[CINEMA] Vingt Dieux, un film local à ne pas manquer

Agé de seulement dix-huit ans, Totone brûle sa vie par les deux bouts, dans sa campagne jurassienne. Son quotidien, rythmé par les foires, les courses automobiles, les beuveries, les bagarres et les fêtes locales en tout genre, connaît cependant un bouleversement majeur lorsque son père fromager, après une soirée bien arrosée, quitte la route et percute un ARBRE. Désormais seul pour s’occuper de Claire, sa petite sœur de sept ans, Totone n’a d’autre choix, pour subvenir aux besoins du foyer, que de trouver un travail. C’est donc tout naturellement qu’il décide de suivre l’exemple de son père en se faisant embaucher dans la fromagerie locale. Sur place, il apprend qu’un concours est organisé pour récompenser le meilleur comté de la région ; le gagnant remportera un chèque de trente mille euros.

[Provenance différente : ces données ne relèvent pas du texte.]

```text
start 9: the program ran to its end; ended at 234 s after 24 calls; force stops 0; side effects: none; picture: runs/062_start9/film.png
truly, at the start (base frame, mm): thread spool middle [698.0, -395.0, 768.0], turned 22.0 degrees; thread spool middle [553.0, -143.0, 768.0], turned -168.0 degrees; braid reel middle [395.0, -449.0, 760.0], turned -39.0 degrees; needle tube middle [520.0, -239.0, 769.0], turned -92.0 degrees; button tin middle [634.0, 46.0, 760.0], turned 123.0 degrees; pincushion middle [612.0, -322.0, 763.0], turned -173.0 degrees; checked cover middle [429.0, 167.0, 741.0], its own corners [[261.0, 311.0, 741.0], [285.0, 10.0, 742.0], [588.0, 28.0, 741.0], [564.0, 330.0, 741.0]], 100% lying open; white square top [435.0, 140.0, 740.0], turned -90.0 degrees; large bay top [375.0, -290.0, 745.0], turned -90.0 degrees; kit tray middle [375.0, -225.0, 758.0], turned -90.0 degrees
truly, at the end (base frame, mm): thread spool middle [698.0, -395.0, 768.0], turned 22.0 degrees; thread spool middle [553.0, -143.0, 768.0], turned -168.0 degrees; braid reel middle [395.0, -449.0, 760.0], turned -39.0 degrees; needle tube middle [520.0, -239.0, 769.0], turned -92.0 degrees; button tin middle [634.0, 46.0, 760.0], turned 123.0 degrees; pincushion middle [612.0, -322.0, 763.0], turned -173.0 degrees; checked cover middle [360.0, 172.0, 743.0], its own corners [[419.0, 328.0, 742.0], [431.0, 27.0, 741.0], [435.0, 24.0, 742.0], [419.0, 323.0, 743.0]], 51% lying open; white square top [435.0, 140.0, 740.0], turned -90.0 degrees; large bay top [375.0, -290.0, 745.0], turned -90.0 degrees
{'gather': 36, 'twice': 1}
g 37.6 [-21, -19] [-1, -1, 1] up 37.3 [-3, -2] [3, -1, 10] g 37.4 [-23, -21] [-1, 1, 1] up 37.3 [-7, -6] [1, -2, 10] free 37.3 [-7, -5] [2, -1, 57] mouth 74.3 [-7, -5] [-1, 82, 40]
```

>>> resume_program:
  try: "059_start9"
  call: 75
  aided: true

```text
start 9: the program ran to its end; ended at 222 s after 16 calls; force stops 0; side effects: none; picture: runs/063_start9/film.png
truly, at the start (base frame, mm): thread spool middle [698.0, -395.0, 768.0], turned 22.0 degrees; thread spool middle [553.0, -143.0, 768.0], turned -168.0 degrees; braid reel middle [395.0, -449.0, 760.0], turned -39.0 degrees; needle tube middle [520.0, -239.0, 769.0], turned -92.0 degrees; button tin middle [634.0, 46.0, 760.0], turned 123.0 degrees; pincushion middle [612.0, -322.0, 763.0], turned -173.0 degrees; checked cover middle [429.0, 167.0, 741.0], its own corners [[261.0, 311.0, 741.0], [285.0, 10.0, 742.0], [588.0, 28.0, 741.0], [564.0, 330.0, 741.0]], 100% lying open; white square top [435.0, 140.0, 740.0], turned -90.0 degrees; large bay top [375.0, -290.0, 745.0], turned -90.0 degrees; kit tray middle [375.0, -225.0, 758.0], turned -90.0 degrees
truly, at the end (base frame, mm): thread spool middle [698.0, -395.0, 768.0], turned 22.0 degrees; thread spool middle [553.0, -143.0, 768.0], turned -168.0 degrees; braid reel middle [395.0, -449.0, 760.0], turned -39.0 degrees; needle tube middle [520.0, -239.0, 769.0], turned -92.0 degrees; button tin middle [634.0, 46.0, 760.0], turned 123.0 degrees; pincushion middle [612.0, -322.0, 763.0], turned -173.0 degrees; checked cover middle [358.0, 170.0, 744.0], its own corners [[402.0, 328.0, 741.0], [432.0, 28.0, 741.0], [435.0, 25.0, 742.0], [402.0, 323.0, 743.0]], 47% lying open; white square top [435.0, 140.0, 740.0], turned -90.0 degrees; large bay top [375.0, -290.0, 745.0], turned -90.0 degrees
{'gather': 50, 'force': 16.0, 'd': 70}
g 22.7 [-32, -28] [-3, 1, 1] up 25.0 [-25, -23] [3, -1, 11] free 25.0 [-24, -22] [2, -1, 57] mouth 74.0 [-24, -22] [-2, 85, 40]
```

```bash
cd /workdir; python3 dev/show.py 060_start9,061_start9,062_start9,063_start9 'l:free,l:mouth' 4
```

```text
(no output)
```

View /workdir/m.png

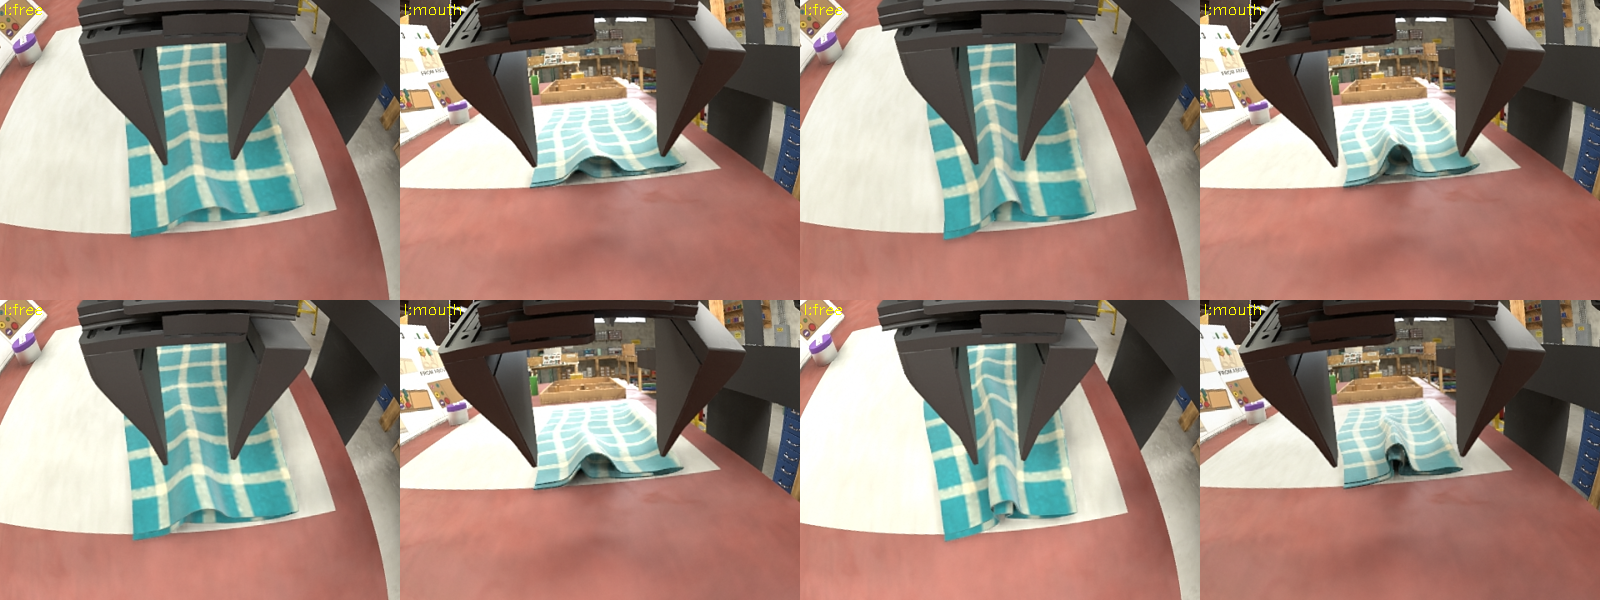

Totone décide alors de produire le sien et empoche la somme ; seulement, il a tout à apprendre du métier…

Un film agricole, artisanal et familial

Avec son premier long métrage dont le titre reprend l’expression populaire « Vingt Dieux », la réalisatrice Louise Courvoisier nous livre sans doute l’un des plus beaux films de l’année. Une histoire locale aux accents naturalistes que la jeune femme a toute légitimité à défendre, dans la mesure où elle est elle-même issue du monde agricole et a grandi dans la région – un parcours assez similaire à celui du cinéaste Hubert Charuel, qui a réalisé Petit paysan en 2017.

Aussi, il est amusant de constater que comme les fromages évoqués dans l’histoire, le film est le produit artisanal d’une petite production familiale : la mère de Louise Courvoisier, Linda, et son frère Charlie ont signé la musique, tandis que sa sœur Ella et son frère Pablo sont en charge des décors. Une telle cohérence entre le fond et la forme est suffisamment rare au cinéma pour être soulignée. On salue également le choix du réalisateur d’avoir opté pour des acteurs locaux, non professionnels, dénichés lors de castings sauvages dans le Jura – l’acteur principal, Clément Faveau, travaille dans un élevage de poulets quand sa partenaire d’acteur Maïwène Barthelemy est apprentie agricultrice.

Une histoire d’apprentissage

A la fois documentaire sur les étapes de production dans le département et drame paysan, Vingt dieux est avant tout l’histoire initiatique d’un jeune homme qui passe de l’insouciance totale, typique de l’adolescence, à la prise de responsabilités, caractéristique du passage à l’âge adulte. Car, en partie responsable de la mort de son père qu’il n’a pu empêcher de prendre le volant, Totone doit assumer les conséquences de ses manquements et assurer une vie décente à sa petite sœur. Maladroit, son parcours tout au long du récit est cahoteux, tant dans le domaine sentimental – qu’il aborde sans la moindre expérience – que professionnel. Trop ambitieux pour lui, son projet de fabrication départementale connaît de nombreux échecs ; Totone trébuche à plusieurs reprises, rate des étapes clés, mais s’accroche jusqu’au bout. Le résultat ne sera sans doute pas à la hauteur de ses espérances, mais pour une fois dans sa vie, il se sera fixé un objectif et s’y sera pleinement consacré. Peut-être, nous dit la conclusion du film, aura-t-il plus de chance sentimentalement. Bref, une relative réussite pour le personnage et une belle réussite pour Louise Courvoisier, dont nous allons désormais suivre de près le parcours de cinéaste.